A crise dos afetos acontece quando somos expulsos desse exercício com a linguagem, quando não conseguimos experimentar o que é comum nem comunicar o que se passa conosco. A crise da palavra é a crise do desencontro entre palavra e experiência, crise da comunicação de vivências em espaços comuns, crise da capacidade de inventar novos significados. Por isso, buscar palavras que permitam expressar experiências é de vital importância para cuidarmos e promovermos saúde. Esta é a história de alguns, mas que fala de tantos. Ao escutá-las adentremos um campo de encontro das nossas humanidades.
Esta é a história de uma brecha que se abre no campo da medicina para pensarmos saúde, um espaço de oportunidade. Honrar este momento é cuidar desta brecha para aprender e transformar.

CARLA VERGARA
A abertura de minha escuta para este projeto se deu justamente para perceber as tais brechas que se abrem quando algo tão violento invade a vida. A violência que invade a vida também pode produz vida, pois desarticula elementos que eram circuitos fechados nos modos de estar no mundo. Aconteceu com os médicos, que se reinventaram em muitas direções para cuidar da vida.

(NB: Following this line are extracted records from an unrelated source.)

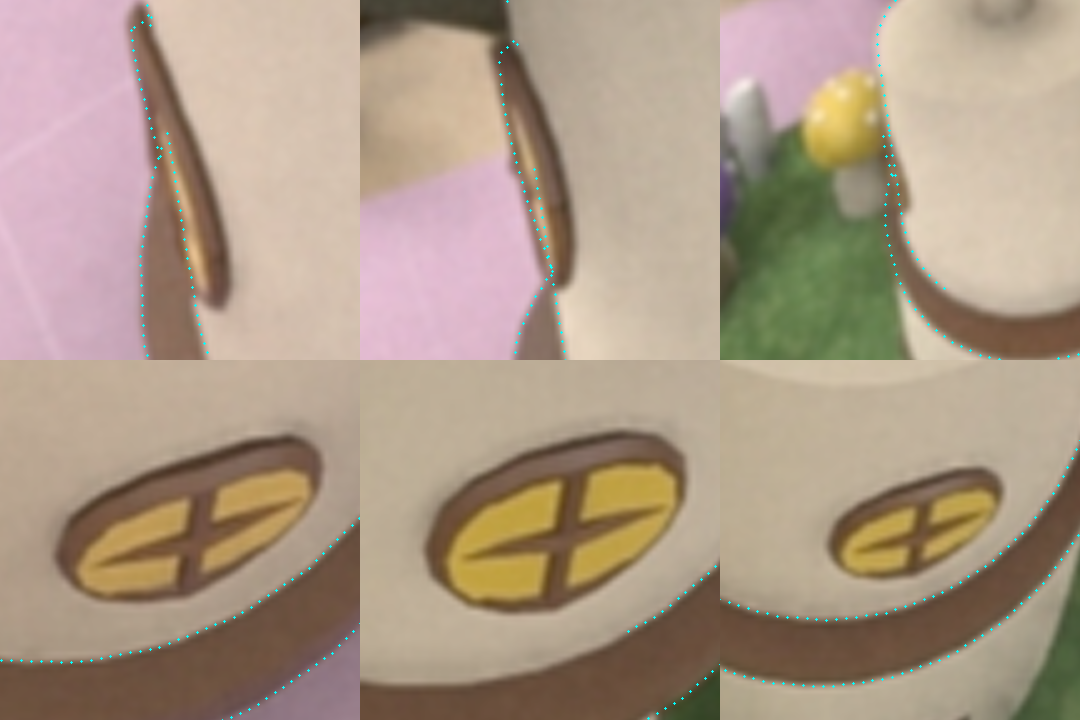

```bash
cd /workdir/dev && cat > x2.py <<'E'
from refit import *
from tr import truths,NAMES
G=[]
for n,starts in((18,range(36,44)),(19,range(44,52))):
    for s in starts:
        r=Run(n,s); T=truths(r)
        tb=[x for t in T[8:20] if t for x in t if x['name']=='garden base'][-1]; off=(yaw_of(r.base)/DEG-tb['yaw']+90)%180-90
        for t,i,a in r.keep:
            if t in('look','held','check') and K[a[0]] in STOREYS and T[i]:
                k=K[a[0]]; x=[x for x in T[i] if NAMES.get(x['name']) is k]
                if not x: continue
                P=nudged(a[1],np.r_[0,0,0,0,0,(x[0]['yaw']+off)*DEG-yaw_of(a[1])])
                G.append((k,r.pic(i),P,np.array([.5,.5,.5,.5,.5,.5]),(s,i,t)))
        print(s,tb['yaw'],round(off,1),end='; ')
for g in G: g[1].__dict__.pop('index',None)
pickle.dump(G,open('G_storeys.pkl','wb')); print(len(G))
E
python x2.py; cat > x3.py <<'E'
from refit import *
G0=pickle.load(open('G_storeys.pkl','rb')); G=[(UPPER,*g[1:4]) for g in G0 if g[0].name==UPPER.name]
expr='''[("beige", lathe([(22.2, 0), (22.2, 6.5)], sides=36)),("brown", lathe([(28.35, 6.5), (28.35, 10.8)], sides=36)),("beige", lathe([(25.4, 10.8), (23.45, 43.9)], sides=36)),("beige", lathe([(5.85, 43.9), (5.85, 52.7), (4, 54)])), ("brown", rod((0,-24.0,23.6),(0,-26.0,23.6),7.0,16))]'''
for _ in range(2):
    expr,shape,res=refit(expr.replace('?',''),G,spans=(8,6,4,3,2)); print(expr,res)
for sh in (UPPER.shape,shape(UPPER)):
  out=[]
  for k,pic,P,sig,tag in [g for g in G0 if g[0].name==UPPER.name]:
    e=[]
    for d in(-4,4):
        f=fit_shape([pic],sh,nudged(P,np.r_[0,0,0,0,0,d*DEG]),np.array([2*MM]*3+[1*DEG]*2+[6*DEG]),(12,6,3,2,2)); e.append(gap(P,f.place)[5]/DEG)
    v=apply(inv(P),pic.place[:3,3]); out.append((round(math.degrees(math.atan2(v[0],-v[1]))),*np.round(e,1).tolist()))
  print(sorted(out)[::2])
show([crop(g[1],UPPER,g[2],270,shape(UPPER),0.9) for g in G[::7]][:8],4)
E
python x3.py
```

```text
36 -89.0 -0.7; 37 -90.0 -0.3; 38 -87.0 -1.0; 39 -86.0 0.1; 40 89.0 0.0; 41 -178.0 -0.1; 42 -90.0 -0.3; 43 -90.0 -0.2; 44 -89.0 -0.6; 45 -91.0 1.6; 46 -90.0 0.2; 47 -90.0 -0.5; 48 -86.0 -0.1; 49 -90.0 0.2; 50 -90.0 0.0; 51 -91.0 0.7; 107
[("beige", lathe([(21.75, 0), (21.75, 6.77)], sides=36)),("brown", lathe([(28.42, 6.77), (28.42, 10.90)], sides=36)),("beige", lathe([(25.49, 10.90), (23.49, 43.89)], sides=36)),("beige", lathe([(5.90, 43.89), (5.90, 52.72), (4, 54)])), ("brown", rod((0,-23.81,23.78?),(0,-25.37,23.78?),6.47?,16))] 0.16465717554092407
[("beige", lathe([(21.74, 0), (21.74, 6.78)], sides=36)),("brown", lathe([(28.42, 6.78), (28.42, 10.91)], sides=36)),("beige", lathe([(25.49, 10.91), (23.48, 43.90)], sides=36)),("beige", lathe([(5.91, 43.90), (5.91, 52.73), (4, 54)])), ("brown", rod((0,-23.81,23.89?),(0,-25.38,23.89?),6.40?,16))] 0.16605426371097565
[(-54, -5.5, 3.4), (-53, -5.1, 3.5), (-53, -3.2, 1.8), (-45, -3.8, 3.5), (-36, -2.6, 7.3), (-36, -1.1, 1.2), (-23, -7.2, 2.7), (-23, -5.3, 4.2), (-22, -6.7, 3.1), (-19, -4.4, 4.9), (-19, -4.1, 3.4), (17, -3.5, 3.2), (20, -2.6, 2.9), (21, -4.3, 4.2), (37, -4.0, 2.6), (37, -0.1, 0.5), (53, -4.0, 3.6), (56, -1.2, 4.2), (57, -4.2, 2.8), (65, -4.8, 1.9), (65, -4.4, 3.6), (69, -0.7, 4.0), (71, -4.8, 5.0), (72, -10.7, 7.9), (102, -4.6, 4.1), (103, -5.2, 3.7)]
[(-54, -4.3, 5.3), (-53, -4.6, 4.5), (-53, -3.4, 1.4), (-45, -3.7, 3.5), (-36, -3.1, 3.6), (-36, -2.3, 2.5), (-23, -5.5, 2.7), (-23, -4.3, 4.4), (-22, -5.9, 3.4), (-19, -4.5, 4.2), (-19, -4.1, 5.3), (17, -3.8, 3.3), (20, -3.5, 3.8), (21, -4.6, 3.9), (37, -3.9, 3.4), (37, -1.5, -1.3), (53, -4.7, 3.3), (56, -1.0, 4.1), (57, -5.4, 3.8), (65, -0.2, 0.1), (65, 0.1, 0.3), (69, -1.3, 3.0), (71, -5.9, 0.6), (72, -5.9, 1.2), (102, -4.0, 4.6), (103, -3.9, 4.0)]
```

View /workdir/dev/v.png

Em outra camada de meu desejo, o que me deu a dose extra de coragem para caminhar neste projeto, foi a confiança de que luto é algo a ser trabalhado em níveis mais profundos. Na morte por covid, na morte do meu pai, médico, por covid, uma morte sem enterro, sem o abraço dos amigos, sem horizontes para o fim do caos, no jogo pleno de incerteza e do absurdo, eu senti que precisava ser ativa em criar situações para movimentar os afetos que um trauma paralisa. Nas palavras dos médicos fui acordada em minhas dores, alegrias e toda sorte de experiência.

Descobri muita coisa. Fiquei descoberta exposta, em carne viva. Com esta carne me reconheço em minha linhagem, faço outras composições e lanço estrelas no porvir.
O que nos espera?
Nos grandes incêndios das florestas, o que sobram são cinzas concentradas de nutrientes da vida destruída.
Para que haja regeneração é preciso um rápido plantio de diferentes espécies, algumas de rápidos ciclos, outras com tempo mais longevo para o crescimento.
As diferenças dançam no tempo, criam condições mútuas, regeneram o território por meio da cooperação. Quanto maior a biodiversidade, mais chances de perpetuar a vida.
A monocultura é o anúncio do fim.
O cultivo da diferença é a possibilidade dos inícios.
Que as sementes sejam plantadas nos corações das terras devastadas.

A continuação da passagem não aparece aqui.